Radians were originally chosen for Open Inventor's file format to be compatible with the standard C programming language math library routines. Although another angle representation might be more convenient (e.g., 0.0 to 1.0 or 0.0 to 360.0), the benefits of compatibility have always outweighed the minor inconvenience of doing an occasional multiplication by 2 × pi.

Times are expressed as double-precision floating point numbers in VRML, so nano-second accuracy is possible. Although there are no time transformation functions built into VRML, time values may be manipulated in any of the scripting languages that work with VRML.

VRML uses a Cartesian, right-handed, three-dimensional coordinate system (see Figure 2-2). By default, the viewer is positioned along the positive Z-axis so as to look along the -Z direction with +Y-axis up.

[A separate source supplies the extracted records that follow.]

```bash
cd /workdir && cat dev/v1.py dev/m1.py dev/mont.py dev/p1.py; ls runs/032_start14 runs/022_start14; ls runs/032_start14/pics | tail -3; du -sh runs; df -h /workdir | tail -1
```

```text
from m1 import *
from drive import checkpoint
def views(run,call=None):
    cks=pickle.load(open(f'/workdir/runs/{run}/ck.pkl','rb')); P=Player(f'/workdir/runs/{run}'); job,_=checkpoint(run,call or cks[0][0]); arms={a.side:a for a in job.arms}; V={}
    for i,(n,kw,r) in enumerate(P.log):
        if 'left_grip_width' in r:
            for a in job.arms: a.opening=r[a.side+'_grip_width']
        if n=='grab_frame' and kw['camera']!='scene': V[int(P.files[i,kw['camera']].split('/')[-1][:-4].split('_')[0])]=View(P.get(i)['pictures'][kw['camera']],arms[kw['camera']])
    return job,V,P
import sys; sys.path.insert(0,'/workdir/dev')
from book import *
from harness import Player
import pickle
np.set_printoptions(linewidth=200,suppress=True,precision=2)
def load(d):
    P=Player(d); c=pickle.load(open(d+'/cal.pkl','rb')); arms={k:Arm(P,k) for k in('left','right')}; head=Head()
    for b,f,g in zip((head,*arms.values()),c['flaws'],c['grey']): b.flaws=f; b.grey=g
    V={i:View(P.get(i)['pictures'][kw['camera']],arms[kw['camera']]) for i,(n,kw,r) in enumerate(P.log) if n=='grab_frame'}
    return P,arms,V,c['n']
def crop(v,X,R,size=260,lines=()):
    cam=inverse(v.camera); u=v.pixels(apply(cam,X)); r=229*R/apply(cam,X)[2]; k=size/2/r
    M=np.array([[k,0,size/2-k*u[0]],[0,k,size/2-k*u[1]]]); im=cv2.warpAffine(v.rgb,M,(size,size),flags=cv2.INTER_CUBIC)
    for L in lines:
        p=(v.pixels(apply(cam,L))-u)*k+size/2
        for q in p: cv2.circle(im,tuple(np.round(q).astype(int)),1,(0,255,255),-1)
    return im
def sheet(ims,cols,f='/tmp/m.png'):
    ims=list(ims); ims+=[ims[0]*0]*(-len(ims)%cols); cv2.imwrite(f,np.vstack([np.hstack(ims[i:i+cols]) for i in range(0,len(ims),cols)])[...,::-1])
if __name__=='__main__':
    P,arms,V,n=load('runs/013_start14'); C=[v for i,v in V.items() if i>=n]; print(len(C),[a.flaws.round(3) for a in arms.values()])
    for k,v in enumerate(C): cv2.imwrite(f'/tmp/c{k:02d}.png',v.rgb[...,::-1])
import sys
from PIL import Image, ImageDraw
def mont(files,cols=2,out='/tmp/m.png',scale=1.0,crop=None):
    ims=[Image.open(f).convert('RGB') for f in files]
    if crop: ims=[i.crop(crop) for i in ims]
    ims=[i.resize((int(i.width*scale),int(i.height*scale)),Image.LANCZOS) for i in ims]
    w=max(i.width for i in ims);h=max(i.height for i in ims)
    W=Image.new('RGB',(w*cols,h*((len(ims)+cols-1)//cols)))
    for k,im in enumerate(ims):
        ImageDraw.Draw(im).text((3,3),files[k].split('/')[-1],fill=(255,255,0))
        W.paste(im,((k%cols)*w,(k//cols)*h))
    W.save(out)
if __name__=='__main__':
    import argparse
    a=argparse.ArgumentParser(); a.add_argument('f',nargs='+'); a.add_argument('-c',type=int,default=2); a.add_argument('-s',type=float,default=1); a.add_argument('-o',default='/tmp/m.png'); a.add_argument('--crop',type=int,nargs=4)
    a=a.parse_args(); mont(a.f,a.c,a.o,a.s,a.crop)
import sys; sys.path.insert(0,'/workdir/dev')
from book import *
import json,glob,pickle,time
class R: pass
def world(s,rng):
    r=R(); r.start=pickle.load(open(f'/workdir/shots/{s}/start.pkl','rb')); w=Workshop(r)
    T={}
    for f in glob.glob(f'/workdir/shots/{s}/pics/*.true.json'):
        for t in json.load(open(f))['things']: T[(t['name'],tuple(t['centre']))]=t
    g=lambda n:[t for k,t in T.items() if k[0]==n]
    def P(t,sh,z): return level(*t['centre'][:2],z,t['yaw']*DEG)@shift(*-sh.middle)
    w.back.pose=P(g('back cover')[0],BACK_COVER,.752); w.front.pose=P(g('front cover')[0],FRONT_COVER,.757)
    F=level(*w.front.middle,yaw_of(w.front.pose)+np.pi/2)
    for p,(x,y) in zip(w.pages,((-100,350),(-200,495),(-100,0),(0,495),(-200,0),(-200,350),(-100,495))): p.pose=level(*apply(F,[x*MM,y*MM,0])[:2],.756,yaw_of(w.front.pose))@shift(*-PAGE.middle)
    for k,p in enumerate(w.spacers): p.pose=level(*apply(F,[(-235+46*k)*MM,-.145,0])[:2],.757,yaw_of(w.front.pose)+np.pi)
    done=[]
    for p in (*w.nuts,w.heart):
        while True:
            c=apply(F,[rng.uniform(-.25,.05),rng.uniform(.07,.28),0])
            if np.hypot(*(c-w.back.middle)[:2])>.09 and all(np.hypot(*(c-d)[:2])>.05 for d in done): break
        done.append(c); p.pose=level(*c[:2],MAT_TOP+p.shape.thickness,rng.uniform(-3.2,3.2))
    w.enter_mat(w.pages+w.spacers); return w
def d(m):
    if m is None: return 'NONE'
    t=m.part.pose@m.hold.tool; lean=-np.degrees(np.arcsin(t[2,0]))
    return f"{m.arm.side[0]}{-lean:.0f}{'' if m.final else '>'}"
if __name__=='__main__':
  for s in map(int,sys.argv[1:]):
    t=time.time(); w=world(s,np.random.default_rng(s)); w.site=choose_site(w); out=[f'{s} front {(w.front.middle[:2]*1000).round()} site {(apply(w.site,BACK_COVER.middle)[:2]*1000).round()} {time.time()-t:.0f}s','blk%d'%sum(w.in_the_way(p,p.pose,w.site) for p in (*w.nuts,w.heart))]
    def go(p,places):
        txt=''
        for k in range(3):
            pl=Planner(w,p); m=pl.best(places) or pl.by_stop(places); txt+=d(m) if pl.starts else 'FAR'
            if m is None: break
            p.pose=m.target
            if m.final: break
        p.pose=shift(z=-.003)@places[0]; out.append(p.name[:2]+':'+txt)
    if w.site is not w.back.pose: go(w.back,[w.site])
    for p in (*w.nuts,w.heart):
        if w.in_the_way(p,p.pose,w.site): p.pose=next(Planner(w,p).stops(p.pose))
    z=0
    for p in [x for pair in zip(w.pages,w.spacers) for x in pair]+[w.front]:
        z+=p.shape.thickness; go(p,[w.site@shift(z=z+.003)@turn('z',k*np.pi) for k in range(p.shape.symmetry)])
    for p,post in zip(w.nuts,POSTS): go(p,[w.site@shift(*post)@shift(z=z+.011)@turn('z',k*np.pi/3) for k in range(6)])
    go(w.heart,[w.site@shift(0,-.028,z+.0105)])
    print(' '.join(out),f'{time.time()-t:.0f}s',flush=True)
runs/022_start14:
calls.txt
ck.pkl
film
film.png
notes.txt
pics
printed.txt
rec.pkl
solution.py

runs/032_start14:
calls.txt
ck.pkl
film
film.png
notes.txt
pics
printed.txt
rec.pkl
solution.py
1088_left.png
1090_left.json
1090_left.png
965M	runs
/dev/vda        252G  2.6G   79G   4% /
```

A modelling transformation (see "3.6 Transform" and "3.52 Billboard") or viewing transformation (see "3.53 Viewpoint") can be used to alter this default projection.

Right-handed coordinate system

Figure 2-2: Right-handed Coordinate System

design note

The VRML convention of the Y-axis pointing in the up direction is intended to make it easier to share objects. Not only will objects be the right size (assuming they obey the units-equals-meters convention), but they will also be oriented correctly. Walking around worlds is also easier if your VRML browser and the world you load agree about which direction is up; if they disagree, you'll find yourself climbing the walls.

Deciding which way is up was perhaps the longest of all of the debates that happened on the www-vrml mailing list during both the VRML 1.0 and the VRML 2.0 design processes. There are two common conventions: the Y-axis is up (the convention in mathematics and many of the sciences) or the Z-axis is up (the convention for architects and many engineering disciplines). It is easy to convert from one to the other. Putting the following Transform as the root of your VRML files will switch the file from the Z-is-up convention to the VRML-standard Y-is-up:

        Transform { rotation 1 0 0 -1.57 children [...] }